But whatever the number is, one thing’s for sure: Once-taboo anal sex is edging into the mainstream among heterosexual couples. Unlike penis-in-vagina sex, anal sex inspires lots of fear-mongering and myths. Hey, we’re not here to judge. But we do want to clear up the confusion if you’re thinking of giving it a try. Here are five things to consider.
It might hurt, so go slow
While the vagina is elastic and accommodating, the anus and rectum have thinner skin and don’t share that same flexibility. If you’re interested in trying anal play, a good way to get acclimated and avoid pain is by first inserting a finger or using a butt plug, advises Nebraska-based certified sex therapist Kristen Lilla . When you feel comfortable enough to move on to your partner’s penis, start off slowly, and make sure you communicate how you feel and if he needs to put on the brakes.
Staying calm is key; the more relaxed your body is, the less clenched your muscles will be. “Women (and men) may experience discomfort the first time they have anal sex, but this is often related to not being relaxed,” says Lilla “Breathe so you can relax your pelvic floor and any tension you might be feeling.”
Use lots (and lots) of lube
Experts can’t stress enough the importance of using plenty of lubricant. “The rectum doesn’t have its own self-lubricating ability,” explains Sherry A. Ross, MD, author of She-ology: The Definitive Guide to Women’s Intimate Health. Period . Since water-based lubes tend to break down quicker and there’s no natural moisture in the rectum, it’s crucial to use a thicker, silicone-based lube so tearing doesn’t occur. Even tiny tears in the anal area can allow bacteria and viruses into your system, potentially leading to infection.
STDs are a real threat
Speaking of infection, anal sex can spread the same STDs you can pick up from vaginal sex. Except this time the infection is in your rectum, where your gyno won’t know to test you. “People think you can’t get HPV, herpes, syphilis, and even hepatitis A and B,” says Dr. Ross. “You can still get all those STDs from anal sex, which is why it’s important to stay protected.”
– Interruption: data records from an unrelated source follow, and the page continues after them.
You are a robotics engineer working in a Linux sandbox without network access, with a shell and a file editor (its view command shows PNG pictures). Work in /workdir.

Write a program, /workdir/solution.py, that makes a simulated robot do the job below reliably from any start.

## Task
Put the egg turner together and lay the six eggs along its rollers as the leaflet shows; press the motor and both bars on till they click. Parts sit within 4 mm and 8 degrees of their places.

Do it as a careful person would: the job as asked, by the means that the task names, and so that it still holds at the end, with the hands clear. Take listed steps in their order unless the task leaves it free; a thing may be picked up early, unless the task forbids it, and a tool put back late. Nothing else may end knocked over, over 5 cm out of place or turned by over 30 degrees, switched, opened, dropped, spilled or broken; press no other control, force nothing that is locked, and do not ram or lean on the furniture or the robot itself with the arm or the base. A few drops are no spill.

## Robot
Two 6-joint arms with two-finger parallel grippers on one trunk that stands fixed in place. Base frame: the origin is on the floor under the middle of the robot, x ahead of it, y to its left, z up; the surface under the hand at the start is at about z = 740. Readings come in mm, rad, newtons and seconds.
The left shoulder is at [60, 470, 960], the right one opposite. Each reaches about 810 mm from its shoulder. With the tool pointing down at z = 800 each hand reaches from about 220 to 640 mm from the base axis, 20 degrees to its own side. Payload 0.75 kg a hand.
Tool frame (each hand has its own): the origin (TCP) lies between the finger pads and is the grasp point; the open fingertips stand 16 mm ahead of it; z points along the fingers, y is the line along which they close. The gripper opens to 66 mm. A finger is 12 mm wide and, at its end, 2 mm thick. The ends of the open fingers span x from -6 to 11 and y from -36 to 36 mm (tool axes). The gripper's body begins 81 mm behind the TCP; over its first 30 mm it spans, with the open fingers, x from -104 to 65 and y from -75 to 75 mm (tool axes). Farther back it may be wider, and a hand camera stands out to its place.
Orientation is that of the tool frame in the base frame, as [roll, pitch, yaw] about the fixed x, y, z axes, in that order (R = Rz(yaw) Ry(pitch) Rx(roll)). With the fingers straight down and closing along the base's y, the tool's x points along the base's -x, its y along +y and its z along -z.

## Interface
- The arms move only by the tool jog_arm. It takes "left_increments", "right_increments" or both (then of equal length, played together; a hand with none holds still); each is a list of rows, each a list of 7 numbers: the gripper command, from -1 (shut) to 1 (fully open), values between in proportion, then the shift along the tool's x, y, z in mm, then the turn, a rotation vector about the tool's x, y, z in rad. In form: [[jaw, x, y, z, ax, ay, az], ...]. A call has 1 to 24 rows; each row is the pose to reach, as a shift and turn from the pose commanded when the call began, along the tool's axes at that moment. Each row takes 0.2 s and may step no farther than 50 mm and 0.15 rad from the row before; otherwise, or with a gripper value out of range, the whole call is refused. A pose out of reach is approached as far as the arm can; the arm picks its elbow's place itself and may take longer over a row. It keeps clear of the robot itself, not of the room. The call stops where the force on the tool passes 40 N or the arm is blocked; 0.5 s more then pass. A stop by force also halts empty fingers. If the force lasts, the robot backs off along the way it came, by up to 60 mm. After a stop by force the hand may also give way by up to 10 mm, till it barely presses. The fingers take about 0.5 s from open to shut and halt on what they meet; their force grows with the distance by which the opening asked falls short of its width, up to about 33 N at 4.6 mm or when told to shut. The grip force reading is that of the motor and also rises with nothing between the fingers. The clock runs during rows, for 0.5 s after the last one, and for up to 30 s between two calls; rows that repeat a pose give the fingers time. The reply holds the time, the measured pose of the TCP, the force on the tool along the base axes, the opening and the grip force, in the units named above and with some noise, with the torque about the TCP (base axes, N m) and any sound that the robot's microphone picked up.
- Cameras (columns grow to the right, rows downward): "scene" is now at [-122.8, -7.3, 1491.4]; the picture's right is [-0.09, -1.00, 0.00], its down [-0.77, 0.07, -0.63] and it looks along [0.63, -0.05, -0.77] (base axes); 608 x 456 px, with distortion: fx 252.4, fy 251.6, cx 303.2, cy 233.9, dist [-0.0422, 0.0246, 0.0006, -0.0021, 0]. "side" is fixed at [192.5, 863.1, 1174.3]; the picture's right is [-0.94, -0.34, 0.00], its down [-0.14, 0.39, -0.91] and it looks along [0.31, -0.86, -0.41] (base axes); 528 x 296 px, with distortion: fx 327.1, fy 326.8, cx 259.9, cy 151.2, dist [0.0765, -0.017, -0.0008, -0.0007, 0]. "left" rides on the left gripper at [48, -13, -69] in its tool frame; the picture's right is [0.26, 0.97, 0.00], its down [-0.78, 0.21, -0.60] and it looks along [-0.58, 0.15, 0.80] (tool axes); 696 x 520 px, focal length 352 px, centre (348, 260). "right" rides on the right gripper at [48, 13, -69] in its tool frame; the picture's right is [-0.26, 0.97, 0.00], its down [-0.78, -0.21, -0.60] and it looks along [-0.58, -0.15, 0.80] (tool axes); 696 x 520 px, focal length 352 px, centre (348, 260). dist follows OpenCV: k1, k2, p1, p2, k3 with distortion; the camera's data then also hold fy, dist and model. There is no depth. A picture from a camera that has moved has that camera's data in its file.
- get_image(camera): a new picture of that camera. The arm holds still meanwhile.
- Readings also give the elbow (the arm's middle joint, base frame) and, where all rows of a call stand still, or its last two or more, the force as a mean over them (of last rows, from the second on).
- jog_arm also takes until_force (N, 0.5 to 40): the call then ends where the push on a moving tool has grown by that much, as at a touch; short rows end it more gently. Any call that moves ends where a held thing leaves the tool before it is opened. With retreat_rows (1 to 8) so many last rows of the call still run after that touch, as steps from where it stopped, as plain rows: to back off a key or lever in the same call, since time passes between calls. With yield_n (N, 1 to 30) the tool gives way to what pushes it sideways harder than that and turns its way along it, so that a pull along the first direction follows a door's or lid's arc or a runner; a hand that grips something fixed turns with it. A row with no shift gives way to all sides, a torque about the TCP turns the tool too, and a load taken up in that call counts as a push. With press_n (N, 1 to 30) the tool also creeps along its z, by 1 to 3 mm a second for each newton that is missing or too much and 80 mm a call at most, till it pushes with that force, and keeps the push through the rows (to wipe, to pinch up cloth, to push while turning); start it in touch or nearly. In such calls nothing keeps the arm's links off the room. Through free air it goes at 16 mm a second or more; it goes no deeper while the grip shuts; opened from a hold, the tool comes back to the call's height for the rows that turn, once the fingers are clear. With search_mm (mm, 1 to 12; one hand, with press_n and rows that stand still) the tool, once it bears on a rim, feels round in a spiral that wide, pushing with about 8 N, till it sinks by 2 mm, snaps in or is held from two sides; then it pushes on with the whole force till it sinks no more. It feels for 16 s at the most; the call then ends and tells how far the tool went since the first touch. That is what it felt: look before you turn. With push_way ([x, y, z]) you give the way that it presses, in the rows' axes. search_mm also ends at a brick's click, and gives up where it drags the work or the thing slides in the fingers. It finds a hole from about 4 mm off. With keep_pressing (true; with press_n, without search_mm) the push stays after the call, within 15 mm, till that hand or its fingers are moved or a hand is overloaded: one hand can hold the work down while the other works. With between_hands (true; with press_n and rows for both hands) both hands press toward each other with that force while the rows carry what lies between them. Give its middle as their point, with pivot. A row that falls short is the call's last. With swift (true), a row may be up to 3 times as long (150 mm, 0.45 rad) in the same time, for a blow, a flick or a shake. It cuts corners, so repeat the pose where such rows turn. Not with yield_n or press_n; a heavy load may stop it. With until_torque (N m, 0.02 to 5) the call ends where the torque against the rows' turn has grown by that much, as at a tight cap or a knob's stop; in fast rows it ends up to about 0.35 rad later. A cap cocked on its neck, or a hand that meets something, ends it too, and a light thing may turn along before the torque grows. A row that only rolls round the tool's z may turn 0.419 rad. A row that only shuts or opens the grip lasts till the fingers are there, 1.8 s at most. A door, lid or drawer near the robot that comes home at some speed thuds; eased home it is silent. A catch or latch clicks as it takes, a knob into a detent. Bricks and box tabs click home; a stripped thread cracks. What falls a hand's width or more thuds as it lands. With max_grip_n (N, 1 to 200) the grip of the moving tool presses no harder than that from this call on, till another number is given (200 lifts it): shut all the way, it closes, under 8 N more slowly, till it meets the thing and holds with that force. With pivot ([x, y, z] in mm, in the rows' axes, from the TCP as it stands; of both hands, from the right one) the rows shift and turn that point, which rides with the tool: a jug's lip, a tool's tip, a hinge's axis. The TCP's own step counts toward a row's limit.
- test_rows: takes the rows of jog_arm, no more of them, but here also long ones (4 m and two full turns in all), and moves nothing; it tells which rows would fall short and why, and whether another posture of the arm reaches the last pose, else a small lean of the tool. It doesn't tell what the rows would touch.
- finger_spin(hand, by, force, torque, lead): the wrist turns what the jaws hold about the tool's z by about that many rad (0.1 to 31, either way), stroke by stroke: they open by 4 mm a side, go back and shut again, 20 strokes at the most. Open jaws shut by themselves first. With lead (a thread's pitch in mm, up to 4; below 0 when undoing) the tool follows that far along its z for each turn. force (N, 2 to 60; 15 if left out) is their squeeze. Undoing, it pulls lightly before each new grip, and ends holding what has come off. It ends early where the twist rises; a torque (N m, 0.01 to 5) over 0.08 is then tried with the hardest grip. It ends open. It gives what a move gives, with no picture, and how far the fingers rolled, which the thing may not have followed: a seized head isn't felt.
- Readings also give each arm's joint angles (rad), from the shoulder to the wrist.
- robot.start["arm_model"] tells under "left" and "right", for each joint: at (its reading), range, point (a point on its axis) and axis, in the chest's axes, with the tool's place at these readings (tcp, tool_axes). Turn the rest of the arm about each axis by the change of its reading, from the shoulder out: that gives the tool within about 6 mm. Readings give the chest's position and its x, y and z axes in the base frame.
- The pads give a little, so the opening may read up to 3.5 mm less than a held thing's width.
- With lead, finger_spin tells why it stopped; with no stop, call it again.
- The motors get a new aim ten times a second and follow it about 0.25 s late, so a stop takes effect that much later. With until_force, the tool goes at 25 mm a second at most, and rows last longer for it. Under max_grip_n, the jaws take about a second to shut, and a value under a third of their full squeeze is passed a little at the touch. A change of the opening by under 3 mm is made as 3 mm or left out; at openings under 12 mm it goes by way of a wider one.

That means using lots of lubricant to prevent tearing, and always using a condom unless you know for sure (like really for sure) that your partner is STD-free. And it bears repeating: Anal sex is the riskiest type of sex when it comes to transmitting HIV, according to the CDC .
Your bowels could be affected
“This question gets asked the most: w ill I poop everywhere?” says Dr. Ross, adding that it’s hard to give an answer, since it depends on so many factors, including when you last went number two. But in general, anal sex could put added stress on the anal sphincter muscle, and that could ” prevent you from having a bowel movement on your own terms or a normal consistency to your bowel movements,” she adds. To reduce the likelihood of this happening, go slow, hit the bathroom first, and ask your partner not to go too deep.
It’s not weird to actually enjoy it
One of the most toxic myths about anal sex is that it makes you a “dirty” person, says Dr. Ross. “We’re moving into another phase of expression that this can just be part of the normal sexual experience; it doesn’t have to have this horrible taboo attached to it,” she says. If you find that you like it, don’t get caught up in the outdated stigma or what other people think. The rules about how women are expressing themselves in the bedroom have and will keep evolving.